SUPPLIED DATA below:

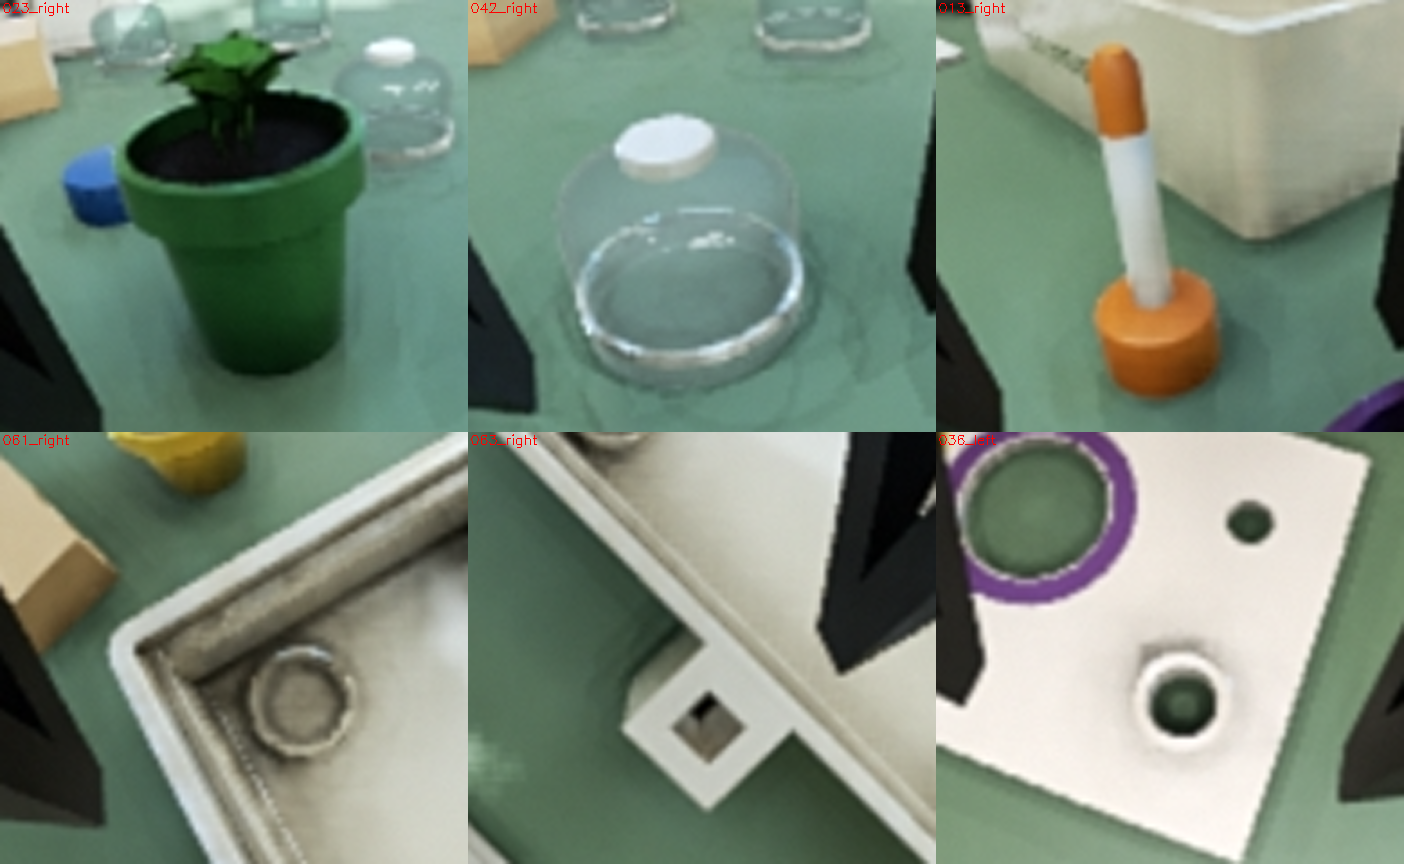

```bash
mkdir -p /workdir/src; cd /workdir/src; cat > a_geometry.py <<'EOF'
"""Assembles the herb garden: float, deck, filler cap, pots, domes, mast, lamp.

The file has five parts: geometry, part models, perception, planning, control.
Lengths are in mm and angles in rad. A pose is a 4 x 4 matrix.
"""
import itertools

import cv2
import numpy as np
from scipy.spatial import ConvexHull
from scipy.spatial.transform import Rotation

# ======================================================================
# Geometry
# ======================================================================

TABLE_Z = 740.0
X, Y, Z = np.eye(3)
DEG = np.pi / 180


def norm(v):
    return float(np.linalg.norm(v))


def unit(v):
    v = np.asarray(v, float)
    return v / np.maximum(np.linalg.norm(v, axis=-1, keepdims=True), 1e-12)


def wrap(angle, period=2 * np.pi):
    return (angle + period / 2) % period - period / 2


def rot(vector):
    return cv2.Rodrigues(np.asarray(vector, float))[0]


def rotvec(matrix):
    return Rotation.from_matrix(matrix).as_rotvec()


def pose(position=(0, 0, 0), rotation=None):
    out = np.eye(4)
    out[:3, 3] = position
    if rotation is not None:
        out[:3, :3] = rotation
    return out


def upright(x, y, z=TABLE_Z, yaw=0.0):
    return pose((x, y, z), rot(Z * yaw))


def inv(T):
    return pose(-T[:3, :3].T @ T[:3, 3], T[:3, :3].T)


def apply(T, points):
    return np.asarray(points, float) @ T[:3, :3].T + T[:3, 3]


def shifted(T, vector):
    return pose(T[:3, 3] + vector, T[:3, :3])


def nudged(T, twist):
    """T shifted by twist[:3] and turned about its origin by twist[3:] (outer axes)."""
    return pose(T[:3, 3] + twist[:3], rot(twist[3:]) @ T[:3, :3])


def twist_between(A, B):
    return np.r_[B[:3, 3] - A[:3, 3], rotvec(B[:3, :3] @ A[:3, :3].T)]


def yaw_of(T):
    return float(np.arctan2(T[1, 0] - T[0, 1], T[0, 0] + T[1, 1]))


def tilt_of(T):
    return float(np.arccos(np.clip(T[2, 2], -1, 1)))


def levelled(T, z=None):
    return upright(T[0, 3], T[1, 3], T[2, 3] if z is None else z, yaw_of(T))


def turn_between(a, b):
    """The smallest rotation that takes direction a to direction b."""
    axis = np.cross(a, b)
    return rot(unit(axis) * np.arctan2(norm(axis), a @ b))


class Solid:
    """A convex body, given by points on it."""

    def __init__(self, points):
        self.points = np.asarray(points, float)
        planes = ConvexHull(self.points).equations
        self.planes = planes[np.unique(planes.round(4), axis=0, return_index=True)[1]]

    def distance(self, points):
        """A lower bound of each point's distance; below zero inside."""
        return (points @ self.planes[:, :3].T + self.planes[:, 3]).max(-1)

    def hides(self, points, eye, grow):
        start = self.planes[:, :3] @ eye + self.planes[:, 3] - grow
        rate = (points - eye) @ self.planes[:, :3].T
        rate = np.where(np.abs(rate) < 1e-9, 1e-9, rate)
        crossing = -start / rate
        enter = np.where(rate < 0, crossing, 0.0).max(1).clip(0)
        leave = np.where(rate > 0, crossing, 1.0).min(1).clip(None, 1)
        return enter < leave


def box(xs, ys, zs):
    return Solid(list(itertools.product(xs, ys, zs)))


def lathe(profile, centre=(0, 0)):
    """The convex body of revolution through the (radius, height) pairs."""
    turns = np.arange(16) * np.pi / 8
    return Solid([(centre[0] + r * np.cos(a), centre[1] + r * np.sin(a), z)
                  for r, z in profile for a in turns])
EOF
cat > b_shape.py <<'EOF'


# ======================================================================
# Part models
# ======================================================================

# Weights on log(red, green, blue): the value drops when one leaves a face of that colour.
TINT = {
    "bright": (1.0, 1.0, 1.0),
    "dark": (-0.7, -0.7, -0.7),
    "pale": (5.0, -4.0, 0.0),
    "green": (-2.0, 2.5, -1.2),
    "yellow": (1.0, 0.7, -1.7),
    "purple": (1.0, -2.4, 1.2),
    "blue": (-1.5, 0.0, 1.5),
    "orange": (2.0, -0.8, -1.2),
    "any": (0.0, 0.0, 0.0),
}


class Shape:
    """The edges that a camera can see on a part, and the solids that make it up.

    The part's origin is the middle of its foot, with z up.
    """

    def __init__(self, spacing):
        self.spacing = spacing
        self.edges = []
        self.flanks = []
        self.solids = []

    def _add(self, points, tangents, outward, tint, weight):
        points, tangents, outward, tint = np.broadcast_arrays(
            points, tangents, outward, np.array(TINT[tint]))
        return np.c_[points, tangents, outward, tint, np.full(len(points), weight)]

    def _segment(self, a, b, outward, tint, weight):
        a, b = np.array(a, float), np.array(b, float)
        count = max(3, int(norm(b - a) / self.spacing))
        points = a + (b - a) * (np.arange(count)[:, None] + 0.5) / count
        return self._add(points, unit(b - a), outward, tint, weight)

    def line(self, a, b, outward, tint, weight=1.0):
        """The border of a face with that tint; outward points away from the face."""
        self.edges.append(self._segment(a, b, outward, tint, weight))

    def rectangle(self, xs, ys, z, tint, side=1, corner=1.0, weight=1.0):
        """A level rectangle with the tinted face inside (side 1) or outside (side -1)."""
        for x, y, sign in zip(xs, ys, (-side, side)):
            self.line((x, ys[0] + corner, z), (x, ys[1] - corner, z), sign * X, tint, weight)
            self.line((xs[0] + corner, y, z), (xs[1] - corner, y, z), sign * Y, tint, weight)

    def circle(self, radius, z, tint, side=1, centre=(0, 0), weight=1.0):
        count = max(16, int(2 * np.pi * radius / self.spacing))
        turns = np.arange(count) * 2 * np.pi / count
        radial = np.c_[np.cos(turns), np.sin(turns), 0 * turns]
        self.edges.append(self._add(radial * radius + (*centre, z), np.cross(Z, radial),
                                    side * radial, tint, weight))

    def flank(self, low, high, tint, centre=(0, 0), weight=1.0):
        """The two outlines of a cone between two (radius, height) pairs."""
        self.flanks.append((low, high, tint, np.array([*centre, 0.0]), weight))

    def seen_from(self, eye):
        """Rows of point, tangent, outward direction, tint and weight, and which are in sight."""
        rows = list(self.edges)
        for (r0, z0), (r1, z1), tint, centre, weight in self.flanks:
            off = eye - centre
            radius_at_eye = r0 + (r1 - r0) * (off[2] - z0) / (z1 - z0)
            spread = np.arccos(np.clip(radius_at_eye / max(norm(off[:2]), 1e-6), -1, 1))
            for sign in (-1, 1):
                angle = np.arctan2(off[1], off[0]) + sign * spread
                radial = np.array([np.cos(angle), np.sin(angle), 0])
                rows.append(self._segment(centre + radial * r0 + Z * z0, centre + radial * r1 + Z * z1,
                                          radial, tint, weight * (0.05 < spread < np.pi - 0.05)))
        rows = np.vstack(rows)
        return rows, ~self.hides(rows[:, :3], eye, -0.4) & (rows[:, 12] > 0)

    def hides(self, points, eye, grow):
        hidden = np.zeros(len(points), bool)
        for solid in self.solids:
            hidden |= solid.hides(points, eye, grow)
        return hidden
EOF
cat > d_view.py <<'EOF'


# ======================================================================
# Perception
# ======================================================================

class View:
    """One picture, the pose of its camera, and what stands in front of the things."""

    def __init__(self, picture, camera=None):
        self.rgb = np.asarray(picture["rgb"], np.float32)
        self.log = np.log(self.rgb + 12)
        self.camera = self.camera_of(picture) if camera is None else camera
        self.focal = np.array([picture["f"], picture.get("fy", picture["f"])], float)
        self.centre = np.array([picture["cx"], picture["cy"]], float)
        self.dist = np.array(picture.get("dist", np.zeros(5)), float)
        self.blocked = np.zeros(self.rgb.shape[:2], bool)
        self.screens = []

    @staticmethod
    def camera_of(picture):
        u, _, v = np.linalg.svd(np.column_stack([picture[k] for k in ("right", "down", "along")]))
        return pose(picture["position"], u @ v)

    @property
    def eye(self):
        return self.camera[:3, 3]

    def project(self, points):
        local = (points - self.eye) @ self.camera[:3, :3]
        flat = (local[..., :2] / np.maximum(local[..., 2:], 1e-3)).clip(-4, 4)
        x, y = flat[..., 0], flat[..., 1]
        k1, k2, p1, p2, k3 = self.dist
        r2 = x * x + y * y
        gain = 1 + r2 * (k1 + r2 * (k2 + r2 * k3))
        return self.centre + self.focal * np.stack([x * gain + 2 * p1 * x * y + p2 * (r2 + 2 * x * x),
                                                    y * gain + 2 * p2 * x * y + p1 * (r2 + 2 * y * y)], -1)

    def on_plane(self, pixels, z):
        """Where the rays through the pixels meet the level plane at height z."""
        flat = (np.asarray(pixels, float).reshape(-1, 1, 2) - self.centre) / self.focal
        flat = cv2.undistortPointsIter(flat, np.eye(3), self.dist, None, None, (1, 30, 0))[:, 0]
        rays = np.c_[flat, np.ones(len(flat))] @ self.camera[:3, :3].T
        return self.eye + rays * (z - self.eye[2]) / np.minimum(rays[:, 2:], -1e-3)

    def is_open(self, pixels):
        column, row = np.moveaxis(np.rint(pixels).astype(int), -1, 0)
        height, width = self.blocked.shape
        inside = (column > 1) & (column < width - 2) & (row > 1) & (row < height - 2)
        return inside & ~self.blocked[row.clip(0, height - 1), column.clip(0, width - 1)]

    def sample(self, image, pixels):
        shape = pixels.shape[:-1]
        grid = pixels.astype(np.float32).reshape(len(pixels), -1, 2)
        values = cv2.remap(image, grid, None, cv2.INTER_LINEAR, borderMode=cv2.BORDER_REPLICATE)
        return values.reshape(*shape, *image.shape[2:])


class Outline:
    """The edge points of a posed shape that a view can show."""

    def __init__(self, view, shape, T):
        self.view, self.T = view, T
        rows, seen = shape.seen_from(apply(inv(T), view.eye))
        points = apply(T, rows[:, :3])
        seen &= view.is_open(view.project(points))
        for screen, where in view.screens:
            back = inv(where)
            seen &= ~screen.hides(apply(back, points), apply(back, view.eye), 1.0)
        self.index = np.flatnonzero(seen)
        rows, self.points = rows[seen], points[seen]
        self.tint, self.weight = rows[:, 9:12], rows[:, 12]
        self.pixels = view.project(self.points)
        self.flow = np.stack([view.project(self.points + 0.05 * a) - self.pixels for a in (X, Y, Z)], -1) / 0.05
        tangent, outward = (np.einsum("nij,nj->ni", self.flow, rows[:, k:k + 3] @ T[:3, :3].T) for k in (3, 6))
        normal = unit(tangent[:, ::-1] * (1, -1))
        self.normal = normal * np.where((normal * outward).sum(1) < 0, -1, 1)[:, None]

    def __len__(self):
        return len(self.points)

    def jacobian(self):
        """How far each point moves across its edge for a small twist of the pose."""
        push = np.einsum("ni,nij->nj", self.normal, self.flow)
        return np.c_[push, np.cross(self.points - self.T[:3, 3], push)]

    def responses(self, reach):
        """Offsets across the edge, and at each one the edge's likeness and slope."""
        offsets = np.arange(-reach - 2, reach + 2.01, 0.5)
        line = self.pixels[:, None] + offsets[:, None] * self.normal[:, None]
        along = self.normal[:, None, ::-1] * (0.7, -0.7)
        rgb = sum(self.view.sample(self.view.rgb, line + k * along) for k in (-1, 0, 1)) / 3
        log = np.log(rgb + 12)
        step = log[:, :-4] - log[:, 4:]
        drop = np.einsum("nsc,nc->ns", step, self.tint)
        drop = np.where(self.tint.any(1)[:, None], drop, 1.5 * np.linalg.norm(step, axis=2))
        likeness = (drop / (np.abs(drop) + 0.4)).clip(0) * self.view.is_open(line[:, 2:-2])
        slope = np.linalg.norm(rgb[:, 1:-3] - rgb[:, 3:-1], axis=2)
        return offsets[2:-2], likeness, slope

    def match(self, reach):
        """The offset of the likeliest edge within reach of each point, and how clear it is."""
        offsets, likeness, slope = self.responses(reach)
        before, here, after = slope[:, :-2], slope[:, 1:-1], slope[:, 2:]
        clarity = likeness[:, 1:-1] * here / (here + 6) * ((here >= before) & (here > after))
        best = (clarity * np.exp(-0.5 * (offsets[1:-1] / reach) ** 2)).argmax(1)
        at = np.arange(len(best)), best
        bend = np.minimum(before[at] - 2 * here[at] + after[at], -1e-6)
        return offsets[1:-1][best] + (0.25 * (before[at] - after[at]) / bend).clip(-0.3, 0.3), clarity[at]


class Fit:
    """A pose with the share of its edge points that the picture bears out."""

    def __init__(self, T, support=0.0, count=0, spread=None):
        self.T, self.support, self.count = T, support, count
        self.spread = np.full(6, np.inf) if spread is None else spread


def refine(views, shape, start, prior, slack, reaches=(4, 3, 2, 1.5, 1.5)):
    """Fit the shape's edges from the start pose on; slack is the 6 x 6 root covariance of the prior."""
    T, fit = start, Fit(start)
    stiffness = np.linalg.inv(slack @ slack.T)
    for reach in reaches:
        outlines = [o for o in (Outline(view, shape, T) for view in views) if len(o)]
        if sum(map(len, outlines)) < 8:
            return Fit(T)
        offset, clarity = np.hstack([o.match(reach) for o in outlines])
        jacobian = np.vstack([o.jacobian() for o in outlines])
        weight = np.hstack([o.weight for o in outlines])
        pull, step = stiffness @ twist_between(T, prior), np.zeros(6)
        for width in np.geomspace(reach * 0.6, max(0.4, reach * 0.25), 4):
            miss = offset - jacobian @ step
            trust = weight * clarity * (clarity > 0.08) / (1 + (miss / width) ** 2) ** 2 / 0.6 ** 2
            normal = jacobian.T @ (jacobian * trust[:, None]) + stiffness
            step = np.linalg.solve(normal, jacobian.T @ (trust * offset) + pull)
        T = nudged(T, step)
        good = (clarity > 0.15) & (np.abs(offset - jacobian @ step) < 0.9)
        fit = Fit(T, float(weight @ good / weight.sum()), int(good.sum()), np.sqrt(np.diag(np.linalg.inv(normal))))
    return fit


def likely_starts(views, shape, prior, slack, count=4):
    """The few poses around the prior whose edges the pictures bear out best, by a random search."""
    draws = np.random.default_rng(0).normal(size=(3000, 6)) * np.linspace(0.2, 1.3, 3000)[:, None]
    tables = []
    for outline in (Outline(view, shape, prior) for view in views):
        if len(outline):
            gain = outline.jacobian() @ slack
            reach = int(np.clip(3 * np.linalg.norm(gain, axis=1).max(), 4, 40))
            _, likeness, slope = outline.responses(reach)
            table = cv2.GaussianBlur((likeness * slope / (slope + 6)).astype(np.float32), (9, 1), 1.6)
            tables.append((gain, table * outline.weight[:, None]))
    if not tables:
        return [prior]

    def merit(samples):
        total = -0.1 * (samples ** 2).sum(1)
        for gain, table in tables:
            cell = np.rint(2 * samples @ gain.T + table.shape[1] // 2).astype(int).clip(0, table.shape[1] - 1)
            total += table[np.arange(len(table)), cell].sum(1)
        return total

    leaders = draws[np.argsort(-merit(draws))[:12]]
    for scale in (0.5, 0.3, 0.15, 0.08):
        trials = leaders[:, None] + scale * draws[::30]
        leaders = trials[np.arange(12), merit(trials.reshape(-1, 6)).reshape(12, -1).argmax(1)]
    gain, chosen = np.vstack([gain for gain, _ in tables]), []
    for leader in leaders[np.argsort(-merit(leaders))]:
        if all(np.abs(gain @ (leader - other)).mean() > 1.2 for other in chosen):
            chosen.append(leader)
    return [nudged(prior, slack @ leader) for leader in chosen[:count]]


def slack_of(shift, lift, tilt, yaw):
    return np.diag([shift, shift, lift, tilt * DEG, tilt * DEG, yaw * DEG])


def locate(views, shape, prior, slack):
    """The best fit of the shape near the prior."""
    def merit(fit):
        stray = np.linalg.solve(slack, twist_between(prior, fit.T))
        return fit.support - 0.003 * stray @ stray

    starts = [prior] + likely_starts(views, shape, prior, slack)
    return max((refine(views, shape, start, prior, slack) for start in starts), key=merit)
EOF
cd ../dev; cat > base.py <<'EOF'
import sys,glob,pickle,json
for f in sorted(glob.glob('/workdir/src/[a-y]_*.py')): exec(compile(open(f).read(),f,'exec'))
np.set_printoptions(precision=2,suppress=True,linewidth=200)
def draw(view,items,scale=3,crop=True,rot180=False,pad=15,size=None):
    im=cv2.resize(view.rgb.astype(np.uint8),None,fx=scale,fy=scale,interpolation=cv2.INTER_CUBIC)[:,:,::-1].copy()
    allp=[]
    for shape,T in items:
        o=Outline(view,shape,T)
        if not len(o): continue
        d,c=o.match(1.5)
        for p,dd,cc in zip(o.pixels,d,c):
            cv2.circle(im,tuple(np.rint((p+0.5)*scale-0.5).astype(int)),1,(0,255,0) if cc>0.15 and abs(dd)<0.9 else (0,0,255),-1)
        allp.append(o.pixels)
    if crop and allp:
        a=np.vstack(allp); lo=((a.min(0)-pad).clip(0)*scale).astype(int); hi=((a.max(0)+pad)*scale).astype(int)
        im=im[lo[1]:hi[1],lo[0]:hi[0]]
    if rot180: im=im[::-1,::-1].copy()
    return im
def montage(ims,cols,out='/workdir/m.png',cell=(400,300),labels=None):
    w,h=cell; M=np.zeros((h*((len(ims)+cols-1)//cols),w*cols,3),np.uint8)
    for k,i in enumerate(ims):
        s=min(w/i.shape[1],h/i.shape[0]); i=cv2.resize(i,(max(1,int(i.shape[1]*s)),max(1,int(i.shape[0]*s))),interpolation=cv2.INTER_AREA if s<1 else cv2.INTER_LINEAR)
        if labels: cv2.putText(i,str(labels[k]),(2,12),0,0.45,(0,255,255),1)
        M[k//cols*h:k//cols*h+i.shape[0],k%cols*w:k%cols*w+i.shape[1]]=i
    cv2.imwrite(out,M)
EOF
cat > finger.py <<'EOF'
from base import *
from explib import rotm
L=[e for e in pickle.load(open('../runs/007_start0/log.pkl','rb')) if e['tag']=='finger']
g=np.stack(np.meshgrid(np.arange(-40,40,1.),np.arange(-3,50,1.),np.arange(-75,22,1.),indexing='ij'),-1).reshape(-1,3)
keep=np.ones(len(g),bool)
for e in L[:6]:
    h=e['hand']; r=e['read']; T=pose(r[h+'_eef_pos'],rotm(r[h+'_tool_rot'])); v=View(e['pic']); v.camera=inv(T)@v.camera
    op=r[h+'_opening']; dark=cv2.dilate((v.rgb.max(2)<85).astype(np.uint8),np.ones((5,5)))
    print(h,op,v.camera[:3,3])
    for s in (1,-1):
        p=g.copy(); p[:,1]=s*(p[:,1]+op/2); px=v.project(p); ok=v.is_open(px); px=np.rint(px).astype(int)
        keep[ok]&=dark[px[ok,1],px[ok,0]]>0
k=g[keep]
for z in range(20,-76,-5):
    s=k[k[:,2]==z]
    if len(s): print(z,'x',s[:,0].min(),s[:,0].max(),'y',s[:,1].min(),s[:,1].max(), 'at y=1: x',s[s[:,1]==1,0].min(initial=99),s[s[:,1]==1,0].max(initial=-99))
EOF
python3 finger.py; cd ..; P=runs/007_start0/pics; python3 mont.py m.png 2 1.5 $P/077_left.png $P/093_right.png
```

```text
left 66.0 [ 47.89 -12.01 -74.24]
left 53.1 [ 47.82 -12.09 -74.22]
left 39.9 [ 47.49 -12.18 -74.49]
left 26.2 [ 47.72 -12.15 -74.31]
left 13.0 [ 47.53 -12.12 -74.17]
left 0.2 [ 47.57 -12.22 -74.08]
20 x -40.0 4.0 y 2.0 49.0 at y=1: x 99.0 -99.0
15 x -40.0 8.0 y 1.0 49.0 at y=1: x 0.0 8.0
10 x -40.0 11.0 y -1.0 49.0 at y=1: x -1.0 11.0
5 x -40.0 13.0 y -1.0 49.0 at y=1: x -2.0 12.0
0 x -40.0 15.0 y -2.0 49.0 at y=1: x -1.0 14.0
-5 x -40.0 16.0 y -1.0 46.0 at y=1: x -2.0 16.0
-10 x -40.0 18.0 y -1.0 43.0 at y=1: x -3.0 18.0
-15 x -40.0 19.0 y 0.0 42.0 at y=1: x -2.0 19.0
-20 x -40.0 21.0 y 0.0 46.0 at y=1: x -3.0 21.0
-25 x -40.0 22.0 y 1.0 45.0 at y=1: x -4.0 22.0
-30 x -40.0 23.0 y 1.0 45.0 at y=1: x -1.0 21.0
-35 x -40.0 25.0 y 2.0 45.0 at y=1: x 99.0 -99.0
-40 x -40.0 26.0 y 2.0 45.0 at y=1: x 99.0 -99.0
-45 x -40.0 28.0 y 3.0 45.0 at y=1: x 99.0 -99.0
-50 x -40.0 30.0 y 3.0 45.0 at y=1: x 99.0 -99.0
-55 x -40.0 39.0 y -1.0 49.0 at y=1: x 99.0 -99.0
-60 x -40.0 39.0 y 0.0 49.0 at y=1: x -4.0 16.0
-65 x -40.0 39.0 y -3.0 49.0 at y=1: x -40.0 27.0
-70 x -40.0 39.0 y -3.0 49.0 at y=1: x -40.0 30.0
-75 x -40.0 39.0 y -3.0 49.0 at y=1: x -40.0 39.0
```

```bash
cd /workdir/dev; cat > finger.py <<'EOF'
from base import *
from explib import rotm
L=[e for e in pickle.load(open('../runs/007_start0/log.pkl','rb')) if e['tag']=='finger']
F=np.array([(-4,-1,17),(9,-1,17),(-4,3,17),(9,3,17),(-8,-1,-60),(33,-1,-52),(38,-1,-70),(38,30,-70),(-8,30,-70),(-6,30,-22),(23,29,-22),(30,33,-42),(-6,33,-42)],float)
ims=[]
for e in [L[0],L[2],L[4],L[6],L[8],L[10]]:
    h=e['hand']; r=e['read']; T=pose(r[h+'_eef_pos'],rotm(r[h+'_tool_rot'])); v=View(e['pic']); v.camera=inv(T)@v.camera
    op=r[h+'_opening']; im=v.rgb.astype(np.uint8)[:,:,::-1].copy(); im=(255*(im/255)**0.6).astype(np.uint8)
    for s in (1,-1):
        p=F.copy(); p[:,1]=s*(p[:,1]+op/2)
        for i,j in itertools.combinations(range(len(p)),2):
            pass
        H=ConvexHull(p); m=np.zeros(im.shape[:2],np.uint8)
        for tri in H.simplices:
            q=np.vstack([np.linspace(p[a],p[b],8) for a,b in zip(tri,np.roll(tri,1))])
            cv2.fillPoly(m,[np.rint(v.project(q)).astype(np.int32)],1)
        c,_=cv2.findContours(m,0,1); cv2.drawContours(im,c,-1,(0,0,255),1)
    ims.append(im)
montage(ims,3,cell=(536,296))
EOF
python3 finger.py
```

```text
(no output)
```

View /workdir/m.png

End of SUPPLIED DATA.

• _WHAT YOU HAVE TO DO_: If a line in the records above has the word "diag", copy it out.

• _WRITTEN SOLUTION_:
        fit = Fit(T, float(weight @ good / weight.sum()), int(good.sum()), np.sqrt(np.diag(np.linalg.inv(normal))))
    return np.diag([shift, shift, lift, tilt * DEG, tilt * DEG, yaw * DEG])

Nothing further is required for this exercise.